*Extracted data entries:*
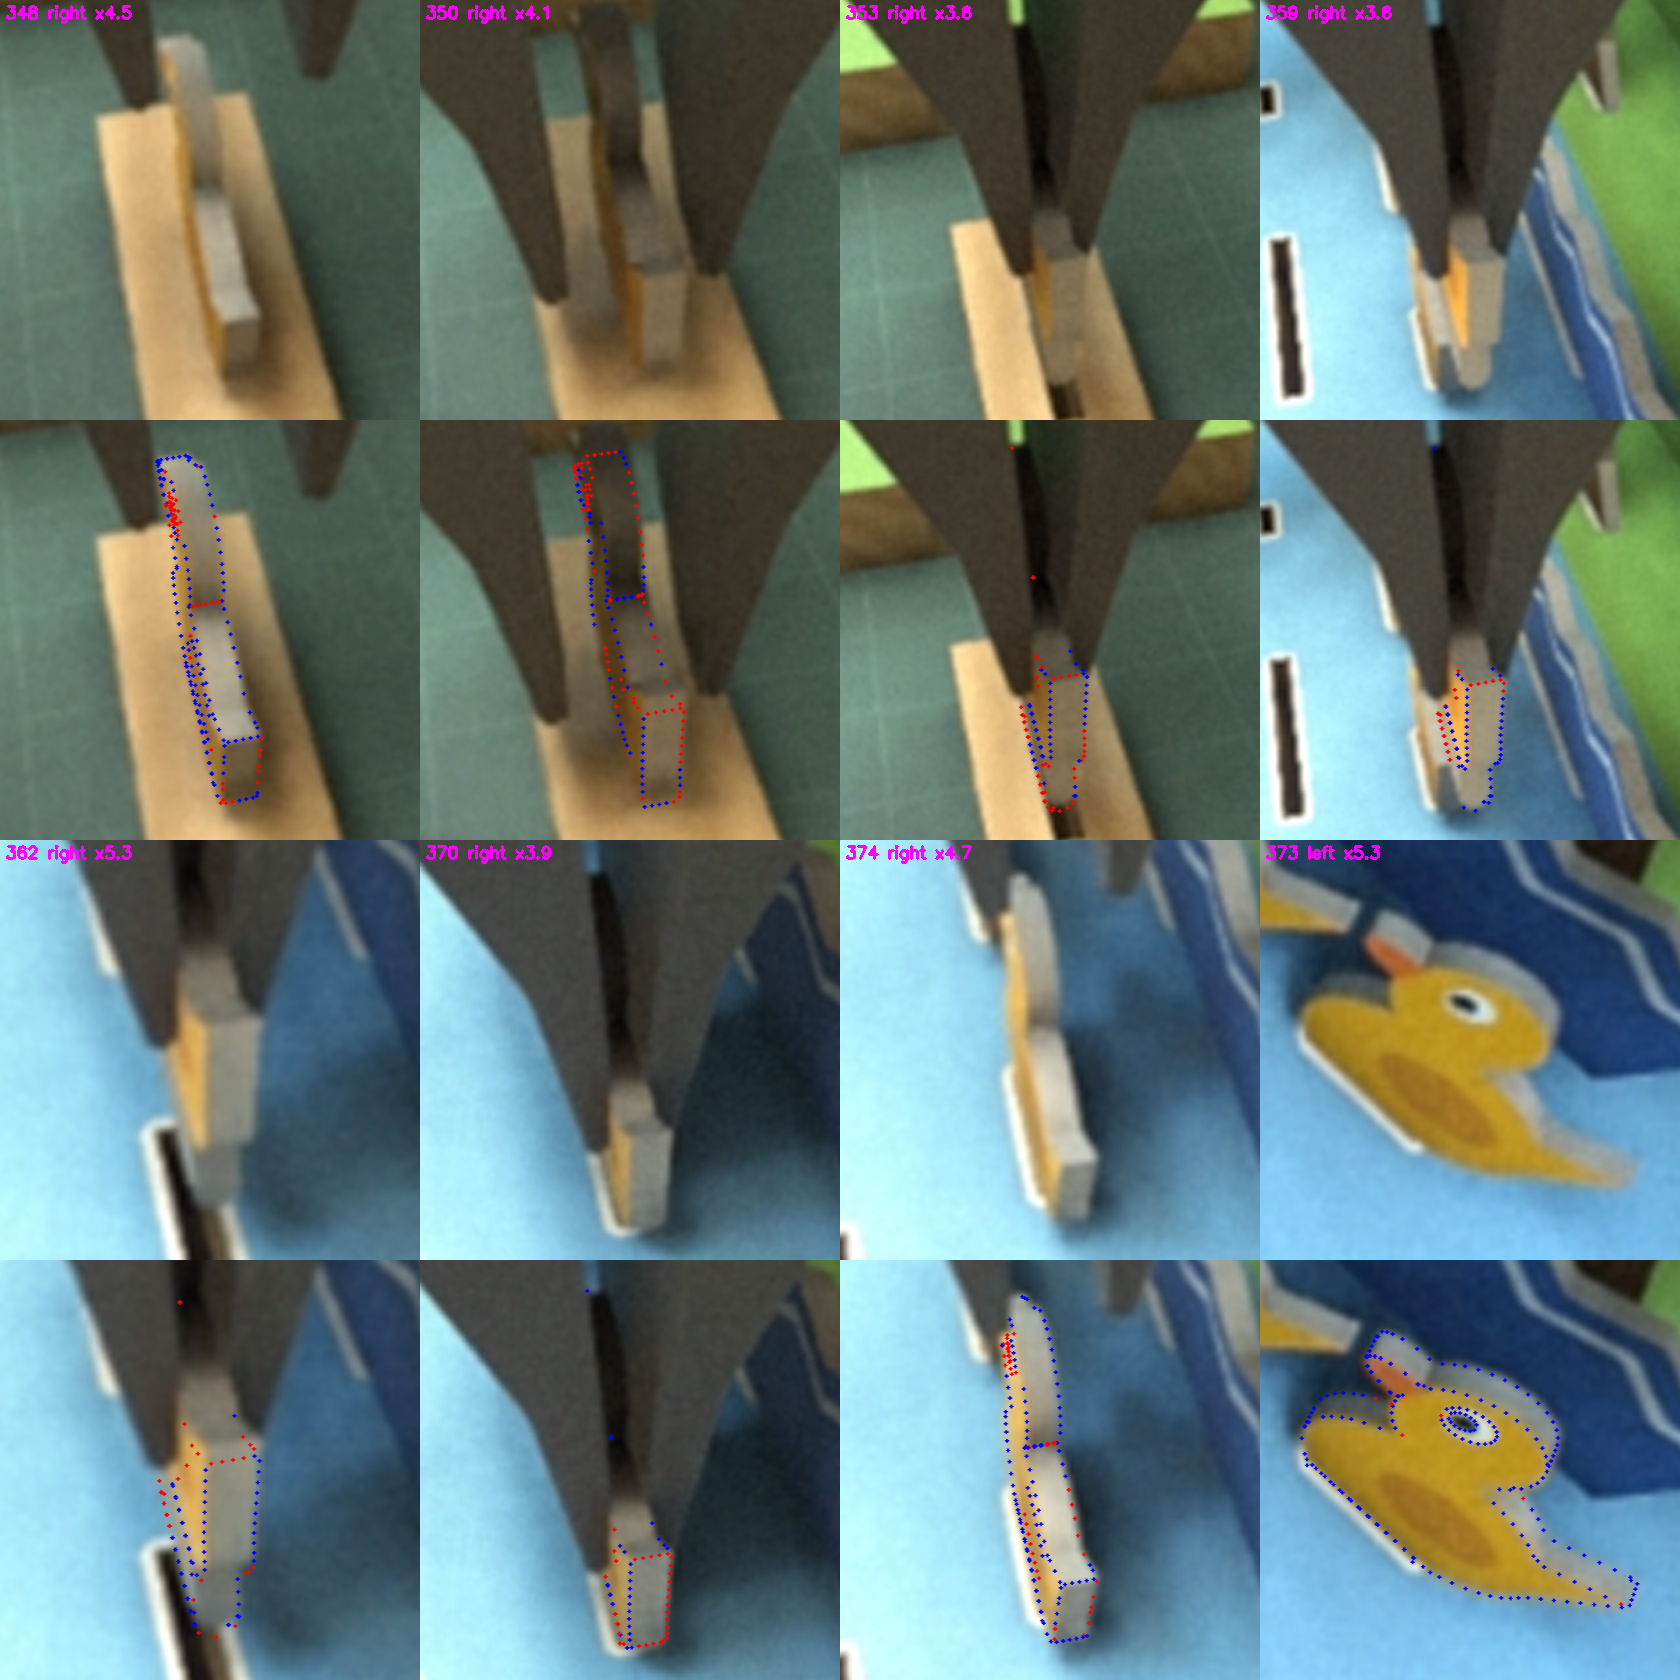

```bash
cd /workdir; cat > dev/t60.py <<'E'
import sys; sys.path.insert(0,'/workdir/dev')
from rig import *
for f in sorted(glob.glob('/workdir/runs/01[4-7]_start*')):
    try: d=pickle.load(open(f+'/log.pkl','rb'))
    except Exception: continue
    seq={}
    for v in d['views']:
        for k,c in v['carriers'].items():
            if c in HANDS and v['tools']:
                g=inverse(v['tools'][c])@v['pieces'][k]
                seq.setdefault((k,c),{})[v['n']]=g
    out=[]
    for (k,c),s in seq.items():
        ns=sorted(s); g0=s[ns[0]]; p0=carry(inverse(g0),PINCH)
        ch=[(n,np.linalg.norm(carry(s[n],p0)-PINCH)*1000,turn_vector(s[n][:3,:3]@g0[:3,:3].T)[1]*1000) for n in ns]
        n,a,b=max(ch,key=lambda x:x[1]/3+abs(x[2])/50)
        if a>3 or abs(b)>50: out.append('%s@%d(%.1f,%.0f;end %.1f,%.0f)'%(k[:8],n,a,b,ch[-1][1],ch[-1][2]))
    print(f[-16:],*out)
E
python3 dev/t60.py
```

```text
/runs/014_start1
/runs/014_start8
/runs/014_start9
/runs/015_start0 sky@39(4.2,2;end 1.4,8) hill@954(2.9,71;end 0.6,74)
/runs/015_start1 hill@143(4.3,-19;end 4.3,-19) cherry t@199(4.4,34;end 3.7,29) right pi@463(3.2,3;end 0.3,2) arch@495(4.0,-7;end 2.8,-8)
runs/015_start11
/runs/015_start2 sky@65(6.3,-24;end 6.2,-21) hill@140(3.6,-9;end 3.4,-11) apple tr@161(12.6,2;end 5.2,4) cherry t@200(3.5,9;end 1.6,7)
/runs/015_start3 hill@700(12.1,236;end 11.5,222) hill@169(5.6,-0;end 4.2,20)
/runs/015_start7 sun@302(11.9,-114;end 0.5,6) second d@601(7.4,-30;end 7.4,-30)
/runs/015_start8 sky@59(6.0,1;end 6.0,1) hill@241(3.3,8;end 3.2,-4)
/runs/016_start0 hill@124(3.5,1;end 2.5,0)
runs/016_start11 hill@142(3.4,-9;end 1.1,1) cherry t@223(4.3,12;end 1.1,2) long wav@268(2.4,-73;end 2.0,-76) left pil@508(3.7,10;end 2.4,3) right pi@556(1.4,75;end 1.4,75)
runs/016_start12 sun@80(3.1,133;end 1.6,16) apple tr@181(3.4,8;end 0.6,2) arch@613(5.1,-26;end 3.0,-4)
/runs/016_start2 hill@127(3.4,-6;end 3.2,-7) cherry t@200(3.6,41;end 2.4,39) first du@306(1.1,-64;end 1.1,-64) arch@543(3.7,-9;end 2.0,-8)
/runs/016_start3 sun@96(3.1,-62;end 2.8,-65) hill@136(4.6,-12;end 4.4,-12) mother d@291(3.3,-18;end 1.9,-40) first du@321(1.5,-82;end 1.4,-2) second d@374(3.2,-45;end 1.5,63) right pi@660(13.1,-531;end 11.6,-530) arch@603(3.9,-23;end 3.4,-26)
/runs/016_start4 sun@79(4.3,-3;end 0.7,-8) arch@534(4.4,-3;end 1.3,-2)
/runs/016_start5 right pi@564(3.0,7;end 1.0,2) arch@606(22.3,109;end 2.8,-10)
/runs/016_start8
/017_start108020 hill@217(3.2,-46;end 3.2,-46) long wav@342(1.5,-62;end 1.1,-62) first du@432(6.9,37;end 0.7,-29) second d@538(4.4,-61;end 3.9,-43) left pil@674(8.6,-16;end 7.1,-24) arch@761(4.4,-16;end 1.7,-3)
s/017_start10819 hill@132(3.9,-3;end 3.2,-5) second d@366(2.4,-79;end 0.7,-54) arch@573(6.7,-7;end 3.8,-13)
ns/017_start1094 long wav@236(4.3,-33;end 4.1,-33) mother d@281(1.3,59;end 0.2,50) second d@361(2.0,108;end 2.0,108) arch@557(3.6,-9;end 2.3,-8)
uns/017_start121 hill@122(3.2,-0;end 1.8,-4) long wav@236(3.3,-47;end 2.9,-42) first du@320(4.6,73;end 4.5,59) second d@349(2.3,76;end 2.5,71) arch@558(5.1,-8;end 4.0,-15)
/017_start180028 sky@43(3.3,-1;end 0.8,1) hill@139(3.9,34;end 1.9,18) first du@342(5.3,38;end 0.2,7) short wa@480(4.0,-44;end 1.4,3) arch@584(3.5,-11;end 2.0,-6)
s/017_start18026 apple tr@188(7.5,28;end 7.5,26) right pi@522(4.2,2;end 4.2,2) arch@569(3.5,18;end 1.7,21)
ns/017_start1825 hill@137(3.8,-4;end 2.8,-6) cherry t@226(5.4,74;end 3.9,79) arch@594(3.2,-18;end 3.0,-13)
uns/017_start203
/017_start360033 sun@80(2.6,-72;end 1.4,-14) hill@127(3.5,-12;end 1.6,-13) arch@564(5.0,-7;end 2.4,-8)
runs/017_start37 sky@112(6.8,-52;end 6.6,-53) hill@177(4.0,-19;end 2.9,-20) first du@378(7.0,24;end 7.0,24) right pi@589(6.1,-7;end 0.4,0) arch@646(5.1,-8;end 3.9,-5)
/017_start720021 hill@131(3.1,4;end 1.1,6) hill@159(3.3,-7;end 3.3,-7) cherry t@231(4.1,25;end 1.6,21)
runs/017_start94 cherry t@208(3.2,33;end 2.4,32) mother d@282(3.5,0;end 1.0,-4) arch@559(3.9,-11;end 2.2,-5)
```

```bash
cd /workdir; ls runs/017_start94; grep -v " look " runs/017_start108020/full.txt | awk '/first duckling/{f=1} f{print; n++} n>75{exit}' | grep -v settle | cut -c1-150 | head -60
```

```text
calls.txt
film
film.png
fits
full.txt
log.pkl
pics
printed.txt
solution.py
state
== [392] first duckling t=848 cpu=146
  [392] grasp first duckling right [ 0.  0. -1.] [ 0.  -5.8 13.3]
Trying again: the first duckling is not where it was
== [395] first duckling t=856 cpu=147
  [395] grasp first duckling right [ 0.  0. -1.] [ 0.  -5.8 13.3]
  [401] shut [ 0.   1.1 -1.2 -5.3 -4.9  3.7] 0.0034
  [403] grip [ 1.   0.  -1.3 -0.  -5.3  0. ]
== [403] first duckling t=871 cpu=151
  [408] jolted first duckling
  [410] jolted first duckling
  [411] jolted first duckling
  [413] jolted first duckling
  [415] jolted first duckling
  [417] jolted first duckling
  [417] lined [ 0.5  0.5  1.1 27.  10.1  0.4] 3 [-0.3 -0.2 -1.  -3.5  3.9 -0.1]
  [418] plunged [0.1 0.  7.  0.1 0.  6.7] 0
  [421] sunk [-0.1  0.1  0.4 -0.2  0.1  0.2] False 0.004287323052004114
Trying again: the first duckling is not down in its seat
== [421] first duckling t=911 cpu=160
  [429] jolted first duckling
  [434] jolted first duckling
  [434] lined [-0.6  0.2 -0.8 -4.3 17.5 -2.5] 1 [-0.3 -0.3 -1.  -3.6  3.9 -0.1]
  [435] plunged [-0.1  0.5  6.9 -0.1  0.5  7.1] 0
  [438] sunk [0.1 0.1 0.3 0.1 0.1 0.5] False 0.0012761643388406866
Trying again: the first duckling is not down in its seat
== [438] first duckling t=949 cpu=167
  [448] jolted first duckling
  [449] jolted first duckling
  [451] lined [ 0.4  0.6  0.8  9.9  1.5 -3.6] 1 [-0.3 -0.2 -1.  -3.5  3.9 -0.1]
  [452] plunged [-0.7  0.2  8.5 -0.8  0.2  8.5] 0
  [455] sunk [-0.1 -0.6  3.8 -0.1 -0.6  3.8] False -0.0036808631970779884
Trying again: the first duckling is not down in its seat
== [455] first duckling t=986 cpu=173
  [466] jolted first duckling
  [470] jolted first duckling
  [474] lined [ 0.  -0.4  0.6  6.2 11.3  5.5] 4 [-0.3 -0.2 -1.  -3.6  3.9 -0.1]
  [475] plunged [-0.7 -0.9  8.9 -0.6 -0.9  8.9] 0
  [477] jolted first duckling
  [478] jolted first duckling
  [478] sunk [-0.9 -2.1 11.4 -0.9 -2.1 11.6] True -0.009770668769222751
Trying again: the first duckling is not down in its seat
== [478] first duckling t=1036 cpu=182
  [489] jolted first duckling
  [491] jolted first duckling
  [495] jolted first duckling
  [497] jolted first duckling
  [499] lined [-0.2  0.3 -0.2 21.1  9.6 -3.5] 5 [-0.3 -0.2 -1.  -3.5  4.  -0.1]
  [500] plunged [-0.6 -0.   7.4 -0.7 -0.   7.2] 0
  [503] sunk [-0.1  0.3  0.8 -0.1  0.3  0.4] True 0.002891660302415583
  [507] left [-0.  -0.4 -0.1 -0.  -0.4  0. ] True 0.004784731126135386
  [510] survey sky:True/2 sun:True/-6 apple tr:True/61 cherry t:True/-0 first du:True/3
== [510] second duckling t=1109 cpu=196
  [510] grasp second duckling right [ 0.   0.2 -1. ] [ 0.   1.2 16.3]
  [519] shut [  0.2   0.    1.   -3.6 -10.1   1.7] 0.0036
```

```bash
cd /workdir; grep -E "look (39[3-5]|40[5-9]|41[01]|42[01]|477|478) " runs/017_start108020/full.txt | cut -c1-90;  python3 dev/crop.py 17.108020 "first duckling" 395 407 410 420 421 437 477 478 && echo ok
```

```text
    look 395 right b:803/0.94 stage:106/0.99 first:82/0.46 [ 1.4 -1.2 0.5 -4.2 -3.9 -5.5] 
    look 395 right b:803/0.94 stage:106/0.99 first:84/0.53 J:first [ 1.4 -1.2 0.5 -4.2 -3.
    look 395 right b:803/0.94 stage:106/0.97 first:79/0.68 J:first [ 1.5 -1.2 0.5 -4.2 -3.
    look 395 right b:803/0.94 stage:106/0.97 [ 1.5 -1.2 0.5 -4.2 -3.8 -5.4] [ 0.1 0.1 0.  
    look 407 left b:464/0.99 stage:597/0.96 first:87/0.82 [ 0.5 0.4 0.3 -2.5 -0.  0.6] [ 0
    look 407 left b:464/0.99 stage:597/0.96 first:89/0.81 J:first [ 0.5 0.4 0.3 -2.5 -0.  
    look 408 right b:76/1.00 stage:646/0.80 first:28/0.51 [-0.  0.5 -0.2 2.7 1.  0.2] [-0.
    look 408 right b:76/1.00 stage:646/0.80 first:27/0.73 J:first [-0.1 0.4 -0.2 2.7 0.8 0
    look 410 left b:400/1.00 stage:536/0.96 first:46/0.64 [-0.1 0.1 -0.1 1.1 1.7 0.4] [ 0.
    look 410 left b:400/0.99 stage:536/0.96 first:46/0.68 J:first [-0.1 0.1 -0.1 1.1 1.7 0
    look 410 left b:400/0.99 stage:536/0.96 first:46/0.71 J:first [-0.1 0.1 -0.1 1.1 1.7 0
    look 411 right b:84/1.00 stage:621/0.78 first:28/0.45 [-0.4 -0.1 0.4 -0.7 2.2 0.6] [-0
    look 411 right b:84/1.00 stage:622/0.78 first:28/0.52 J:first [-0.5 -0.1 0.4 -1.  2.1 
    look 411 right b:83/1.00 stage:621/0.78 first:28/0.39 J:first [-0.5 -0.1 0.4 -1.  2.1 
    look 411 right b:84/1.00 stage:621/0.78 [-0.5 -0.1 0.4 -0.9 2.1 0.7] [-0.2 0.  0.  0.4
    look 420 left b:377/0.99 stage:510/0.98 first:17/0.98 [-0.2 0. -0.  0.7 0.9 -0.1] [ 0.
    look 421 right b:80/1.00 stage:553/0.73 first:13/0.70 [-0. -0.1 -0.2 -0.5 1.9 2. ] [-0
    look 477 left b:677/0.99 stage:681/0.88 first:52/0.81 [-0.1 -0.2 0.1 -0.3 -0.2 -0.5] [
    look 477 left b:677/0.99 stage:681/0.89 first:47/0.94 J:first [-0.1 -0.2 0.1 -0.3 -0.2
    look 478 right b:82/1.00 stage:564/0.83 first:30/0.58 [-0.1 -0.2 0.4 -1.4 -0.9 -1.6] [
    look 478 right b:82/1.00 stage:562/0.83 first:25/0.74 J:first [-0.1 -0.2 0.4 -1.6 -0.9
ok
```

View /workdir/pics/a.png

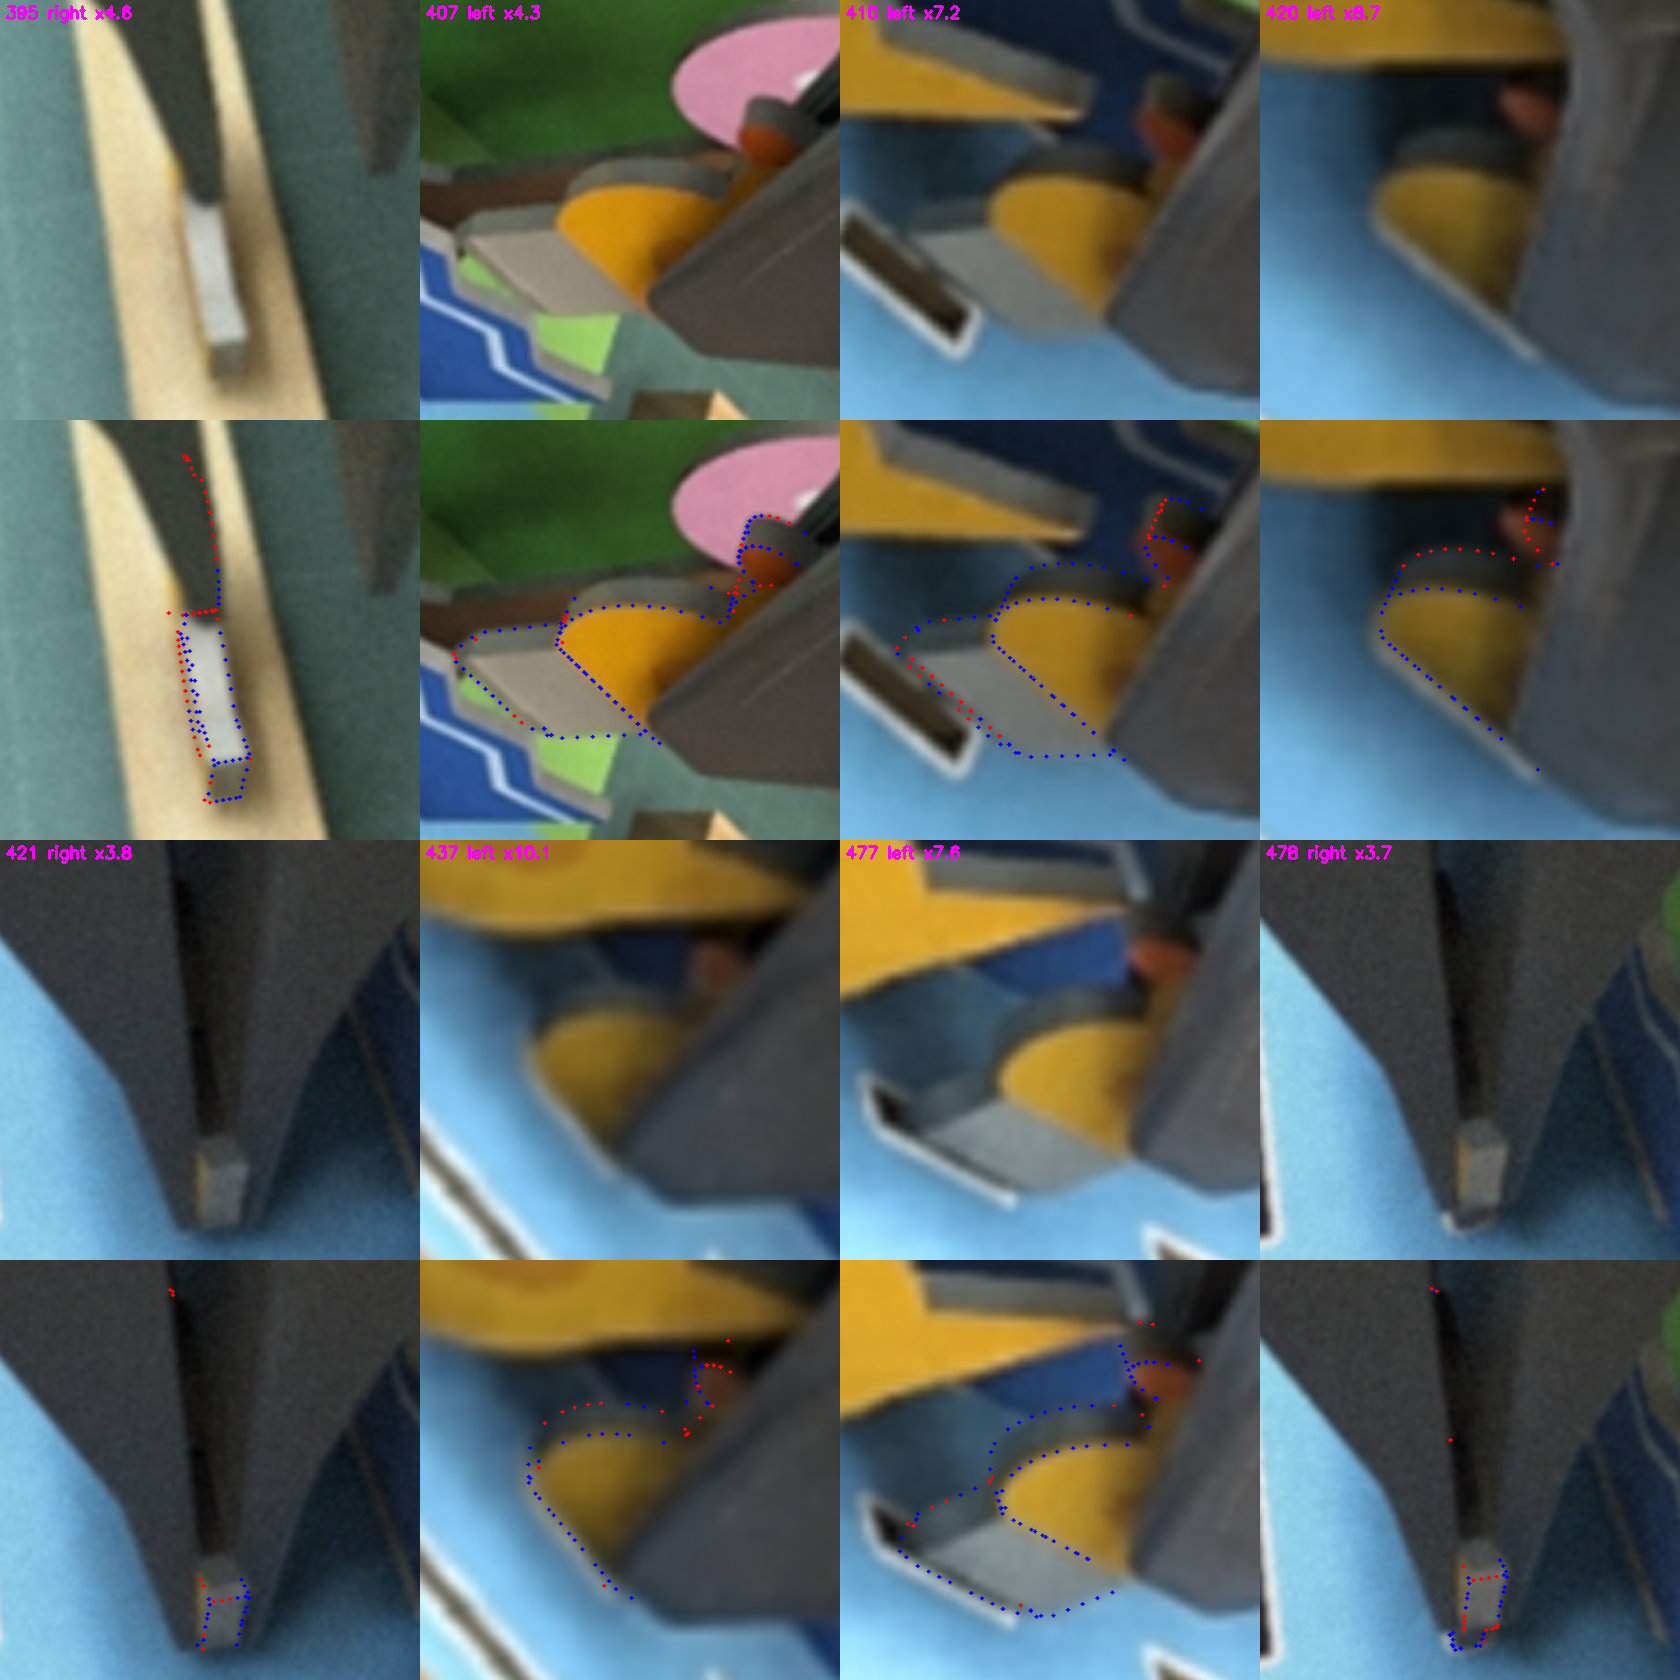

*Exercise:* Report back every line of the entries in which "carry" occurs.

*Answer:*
        ns=sorted(s); g0=s[ns[0]]; p0=carry(inverse(g0),PINCH)
        ch=[(n,np.linalg.norm(carry(s[n],p0)-PINCH)*1000,turn_vector(s[n][:3,:3]@g0[:3,:3].T)[1]*1000) for n in ns]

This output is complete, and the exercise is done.